A major battle is brewing in Congress over whether to extend the $600 federal bonus added to weekly unemployment checks. The bonus, created in March to “make whole” the workers laid off due to the coronavirus lockdowns, expires at the end of July, but efforts to extend it are already turning into a battle to expand unemployment benefits well into the future, long after the pandemic has ended.
The nation’s unemployment insurance system is administered by states under broad federal rules. Typically, states offer up to 26 weeks of benefits that replace nearly half a laid-off worker’s previous wages while he or she searches for work. In almost every major recession between 1957 and 2007, the federal government temporarily paid states to provide more benefits to individuals after their state unemployment insurance checks stopped. These emergency benefits added up to an extra 13, 20, 26, or even 33 weeks of benefits, depending on the recession.
The Great Recession of 2007-2009 changed this approach in two major ways. First, the number of weeks with federal benefits skyrocketed, with up to 73 additional weeks being paid between 2009 and 2012 in high-unemployment states. Second, for the first time, the federal government increased the value of unemployment checks, adding $25 per week in 2009 and 2010.
Today, the federal government maintains the practice of paying additional weeks of benefits, and Congress has authorized up to 33 weeks of extra benefits through December 2020. However, the size of the $600 bonus payments is completely unprecedented. The current $600 federal bonus added to all unemployment insurance checks means benefits now average a record $973 per week.
Because of that increase, benefits are now greater than the last paycheck for an estimated two-thirds of the current 20.5 million unemployment recipients. Were Congress to extend the benefits, the Congressional Budget Office projects that over 80% of future recipients would get unemployment checks bigger than the paychecks the coronavirus cost them. It’s one thing to tide people over — it’s quite another to pay people more not to work than they could make working.
Some politicians would like even longer bonus extensions. Sen. Ron Wyden, the senior Democrat on the Senate Finance Committee, proposes linking continued bonuses to state unemployment rates, with $600 payable where unemployment is above 11%, falling by $100 increments for each percentage point, down to $100 where unemployment exceeds 6%. With the CBO projecting U.S. unemployment averaging over 9% in 2021, such bonuses would remain payable for years ahead.
If unemployment rates follow CBO projections and this recovery tracks the Great Recession, unemployment could average over 6% through September 2024. That means the Wyden bonuses could be payable in some states into 2025 — five years post-pandemic.
The dangers of paying bigger unemployment checks for longer abound.

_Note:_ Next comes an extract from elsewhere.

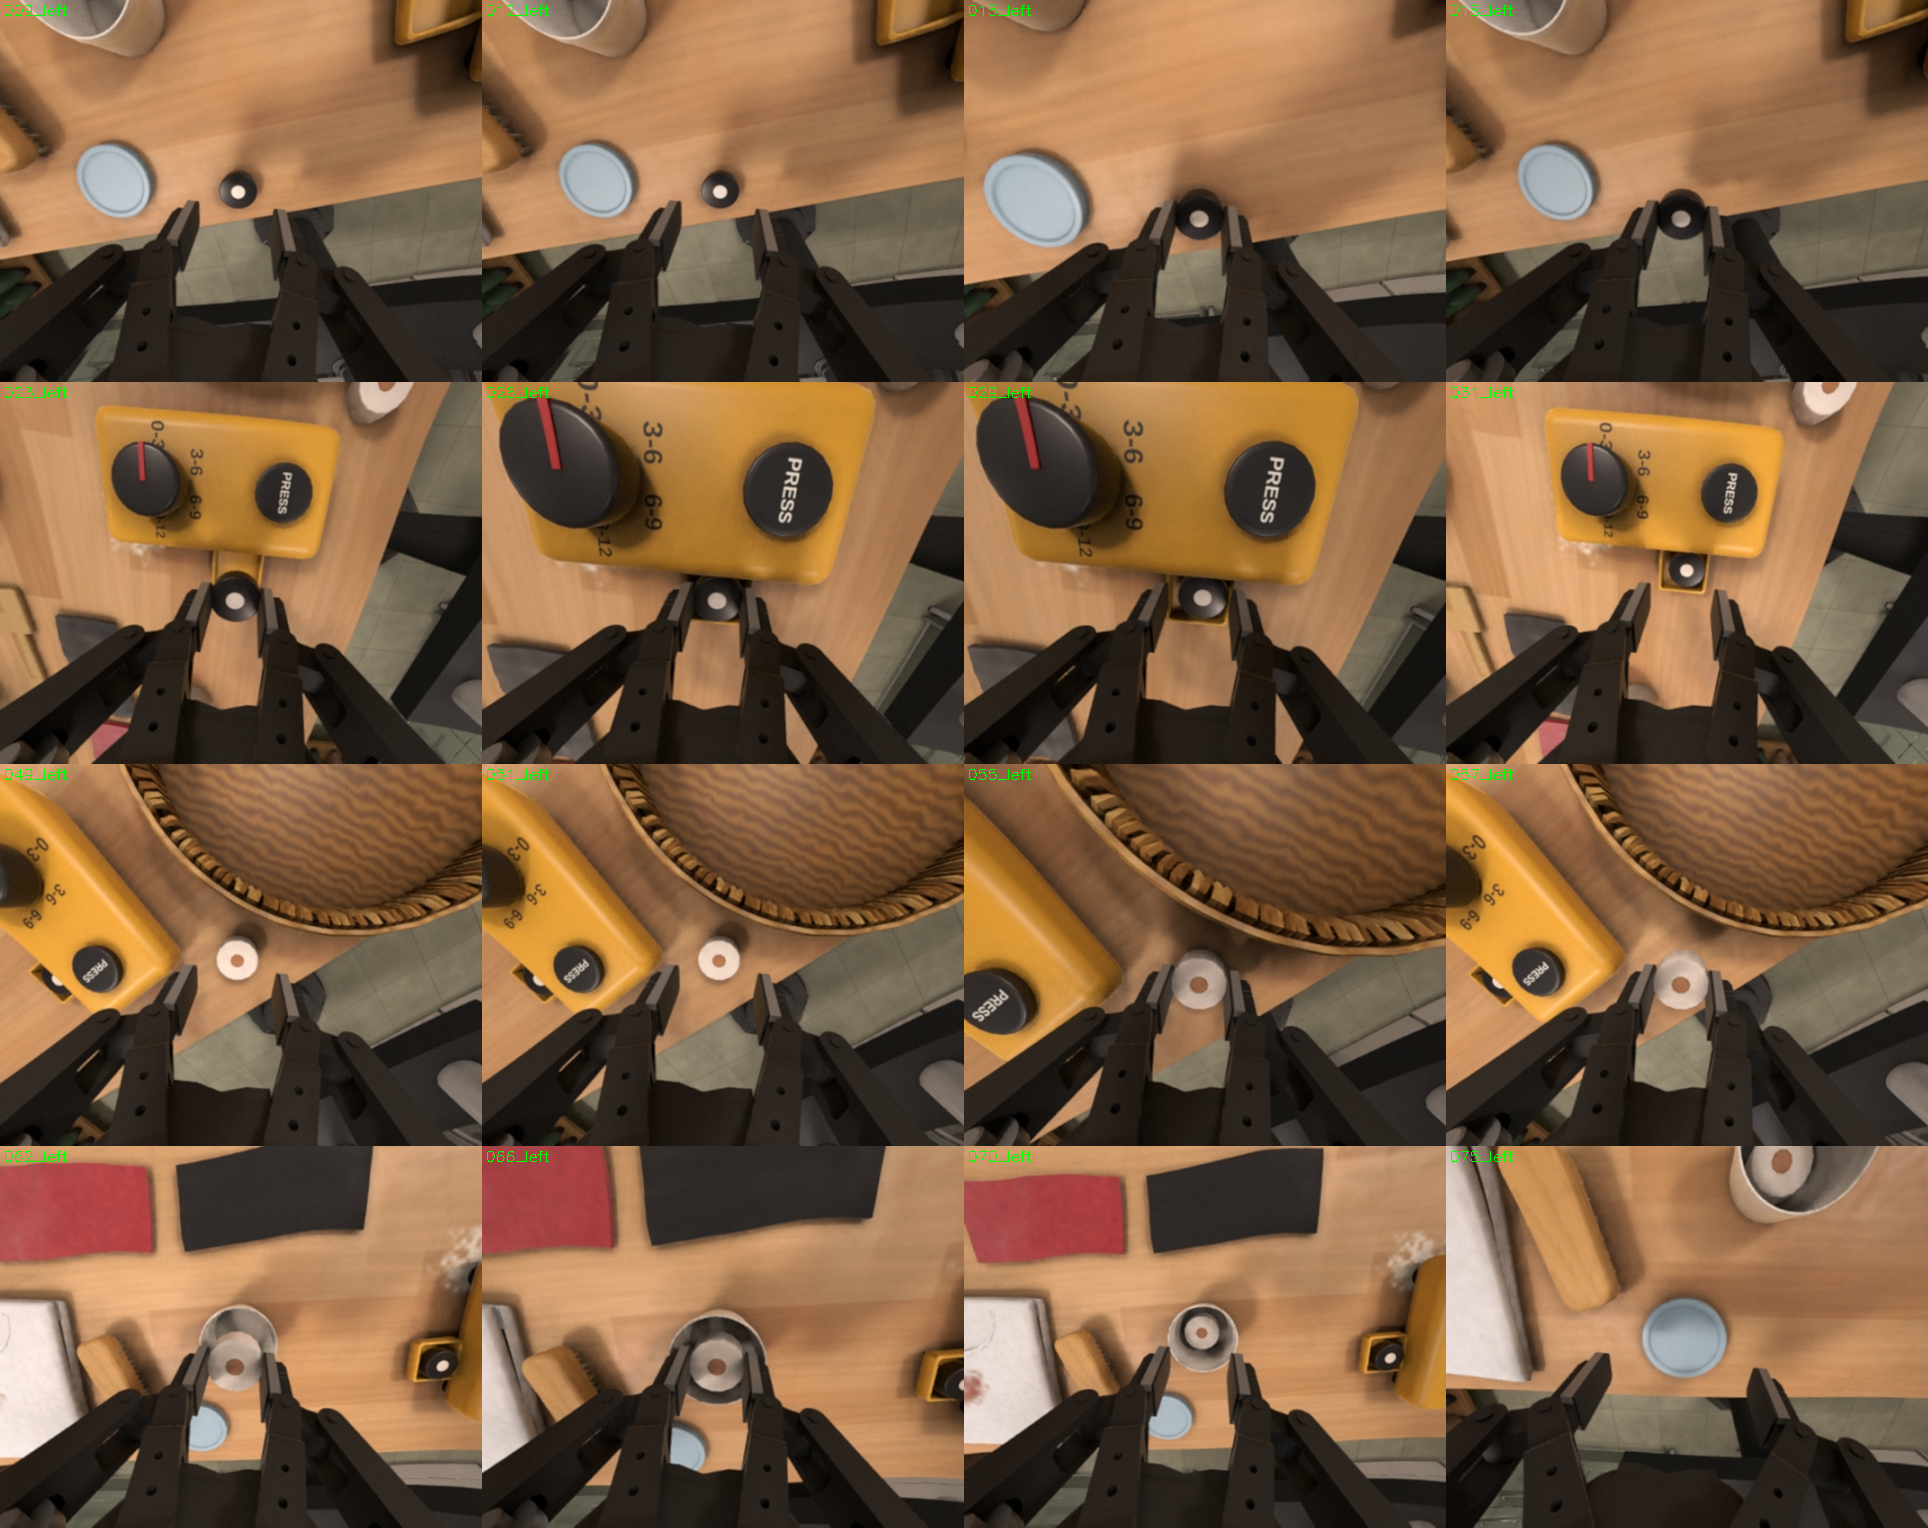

First, experience shows that paying bigger unemployment insurance checks than paychecks encourages layoffs by making them “more palatable” to employers who believe that workers are “better off.” Unemployment insurance bonuses also make rehiring harder, as workers logically prefer to keep higher benefits. In a Catch-22 situation, this raises unemployment, perversely boosting bonuses under the Wyden approach.
Bonuses also harm labor relations, with workers still on the job envying those laid off, and advocates decrying employers who “snitch” on those rejecting job offers.
Research also has long shown that unemployment leads to lower future earnings, often lasting for decades, especially for the long-term unemployed. For them, a decade after layoff, wages “were roughly 32% lower than [for] nondisplaced workers.” Other data show that the long-term unemployed suffer tragically elevated rates of substance abuse and death. And for the country as a whole, the staggering cost of the bonuses (estimated at $176 billion through July 2020 and a large share of the $437 billion cost of the most recent House unemployment legislation) adds to the deficit.
We are at a key inflection point: States are reopening, layoffs are tapering, and millions are returning to work, as reflected in the strong May jobs report. Bonus-extension supporters, who originally argued for bonuses because “we were asking [recipients] to help defeat this virus by not working” are now forced to use the arguments last heard during the Great Recession, that unemployment is the biggest stimulus.
If these $600 bonuses expire in late July as currently scheduled, history may regard them as a one-time policy suited to a once-in-a-lifetime pandemic. But if bonuses are extended after the lockdowns ease, that precedent makes them likely to become a permanent part of the federal benefit response to future recessions. Instead of just adding weeks of benefits when unemployment rises, the new approach would dramatically increase the size of checks as well. That would undermine the unemployment insurance program’s long-standing financial incentives to return to work, portending greater unemployment, slower recoveries, and long-term harm to the very individuals the authors of such policies seek to help.
Matt Weidinger is the Rowe fellow in poverty studies at the American Enterprise Institute.